Na época o Brasil desconhecia esse risco de os EUA estarem espiando seus telegramas?
O serviço de transmissão de mensagens telegráficas para os EUA era operado por empresas daquele país. Tanto o Estado brasileiro quanto particulares daqui dependiam dos serviços dessas empresas de origem estadunidense para se comunicarem, em especial nos casos de urgência, com os brasileiros que residiam e trabalhavam nos EUA. Contudo, se as comunicações não fossem urgentes, ou tivessem conteúdo que fosse sensível demais para arriscar algum vazamento, elas seguiam pela mala diplomática, usando os serviços de correio convencional.
Quer dizer que além da espionagem entre os governos havia também interceptação de dados particulares?
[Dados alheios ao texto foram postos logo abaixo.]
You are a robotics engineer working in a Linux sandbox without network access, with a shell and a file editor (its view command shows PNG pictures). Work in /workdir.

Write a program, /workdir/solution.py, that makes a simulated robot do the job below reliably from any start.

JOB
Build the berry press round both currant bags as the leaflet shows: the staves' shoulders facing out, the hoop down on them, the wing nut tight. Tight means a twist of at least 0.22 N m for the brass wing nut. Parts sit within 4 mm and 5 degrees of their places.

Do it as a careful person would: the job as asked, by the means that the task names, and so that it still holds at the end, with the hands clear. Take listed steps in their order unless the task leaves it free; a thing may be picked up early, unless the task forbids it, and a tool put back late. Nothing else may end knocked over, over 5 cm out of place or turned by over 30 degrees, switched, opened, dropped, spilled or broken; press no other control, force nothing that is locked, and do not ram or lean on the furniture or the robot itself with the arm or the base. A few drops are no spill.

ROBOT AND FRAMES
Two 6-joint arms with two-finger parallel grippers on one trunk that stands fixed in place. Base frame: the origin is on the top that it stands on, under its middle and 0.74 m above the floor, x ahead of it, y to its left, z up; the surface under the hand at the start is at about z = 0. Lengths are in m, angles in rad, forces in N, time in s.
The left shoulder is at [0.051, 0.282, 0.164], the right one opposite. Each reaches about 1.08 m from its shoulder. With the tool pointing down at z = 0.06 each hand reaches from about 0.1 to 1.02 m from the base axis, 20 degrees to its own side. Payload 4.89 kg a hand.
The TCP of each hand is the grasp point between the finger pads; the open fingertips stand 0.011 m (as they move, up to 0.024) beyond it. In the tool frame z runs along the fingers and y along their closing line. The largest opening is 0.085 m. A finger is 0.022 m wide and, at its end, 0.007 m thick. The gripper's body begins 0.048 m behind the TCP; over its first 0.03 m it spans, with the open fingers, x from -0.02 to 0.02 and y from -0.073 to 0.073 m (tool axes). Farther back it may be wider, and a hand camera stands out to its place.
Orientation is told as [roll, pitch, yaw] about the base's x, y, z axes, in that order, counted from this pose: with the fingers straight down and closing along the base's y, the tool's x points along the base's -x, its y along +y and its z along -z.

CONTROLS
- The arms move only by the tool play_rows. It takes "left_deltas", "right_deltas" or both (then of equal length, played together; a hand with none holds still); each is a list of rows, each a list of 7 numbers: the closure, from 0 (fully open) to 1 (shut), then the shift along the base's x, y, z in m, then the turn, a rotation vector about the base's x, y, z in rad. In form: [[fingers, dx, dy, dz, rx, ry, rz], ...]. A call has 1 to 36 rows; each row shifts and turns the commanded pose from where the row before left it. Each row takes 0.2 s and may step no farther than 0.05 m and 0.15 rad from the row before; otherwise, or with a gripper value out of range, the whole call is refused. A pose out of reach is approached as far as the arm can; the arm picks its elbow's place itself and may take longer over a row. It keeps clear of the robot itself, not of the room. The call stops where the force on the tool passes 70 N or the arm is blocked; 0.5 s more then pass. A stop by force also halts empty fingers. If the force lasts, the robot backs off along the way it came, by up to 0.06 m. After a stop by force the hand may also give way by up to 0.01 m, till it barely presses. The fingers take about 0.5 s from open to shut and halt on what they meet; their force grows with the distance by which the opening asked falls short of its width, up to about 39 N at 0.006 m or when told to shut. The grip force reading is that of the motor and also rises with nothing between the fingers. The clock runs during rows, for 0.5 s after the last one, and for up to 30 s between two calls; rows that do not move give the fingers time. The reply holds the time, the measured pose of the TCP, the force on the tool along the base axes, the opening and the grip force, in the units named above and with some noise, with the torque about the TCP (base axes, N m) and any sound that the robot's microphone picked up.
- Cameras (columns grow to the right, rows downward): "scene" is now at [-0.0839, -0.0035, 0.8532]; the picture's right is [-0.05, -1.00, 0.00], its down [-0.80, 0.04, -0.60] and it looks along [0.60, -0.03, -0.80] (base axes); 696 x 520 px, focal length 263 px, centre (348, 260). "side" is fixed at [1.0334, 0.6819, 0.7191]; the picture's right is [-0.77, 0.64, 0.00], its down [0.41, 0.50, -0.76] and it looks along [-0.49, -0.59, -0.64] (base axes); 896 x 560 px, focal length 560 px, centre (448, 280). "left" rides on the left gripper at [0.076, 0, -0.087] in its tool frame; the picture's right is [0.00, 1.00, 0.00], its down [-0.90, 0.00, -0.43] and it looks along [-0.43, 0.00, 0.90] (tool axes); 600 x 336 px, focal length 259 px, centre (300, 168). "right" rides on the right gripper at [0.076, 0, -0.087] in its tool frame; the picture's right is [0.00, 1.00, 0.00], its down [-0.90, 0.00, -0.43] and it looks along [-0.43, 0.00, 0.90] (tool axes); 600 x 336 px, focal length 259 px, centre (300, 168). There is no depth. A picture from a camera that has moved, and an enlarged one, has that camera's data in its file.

São tantos os casos que a conclusão a que se pode chegar é que a espionagem faz parte das práticas norte-americanas de relações internacionais. Roubar ou comprar informações se converteu num instrumento de poder dos EUA sobre outros países. Cabe citar aqui dois exemplos recentes e gravíssimos: em 2008, quatro laptops com informações sigilosas da Petrobras, que eram transportados em contêiner pela empresa americana Halliburtonem, desapareceram e os dados não foram reavidos. Em 2009, um ex-diretor do FBI no Brasil, Carlos Costa, teve um diálogo divulgado pela imprensa nacional em que sinalizava pagamento de propina a agentes da inteligência em troca de informações e grampos em prédios públicos de Brasília.
Existe um período mais bem documentado sobre essa guerra de informação no Brasil?
O período que antecede a 2ª Guerra Mundial é o mais conhecido. Naquele contexto, a Alemanha Nazista desenvolveu uma extensa política de formatação das informações a serem divulgadas na América Latina, no esforço de intensificar as relações comerciais e diplomáticas com todo continente. Tornou-se uma prática comum enviar de graça ou a um custo simbólico fotografias e releases informativos e de propaganda do regime para jornais, rádios e revistas do continente. Os EUA reagiram à altura promovendo uma ampla campanha de divulgação de seus produtos culturais em todo continente e, inversamente, promovendo a cultura latino-americana nos EUA. Essa ofensiva cultural foi um aspecto central da assim chamada Política da Boa Vizinhança do governo do presidente Roosevelt, que visava conquistar o apoio dos países latino-americanos à causa da defesa da Américas contra o nazismo. São dessa época a Carmen Miranda e o Zé Carioca, de Walt Disney.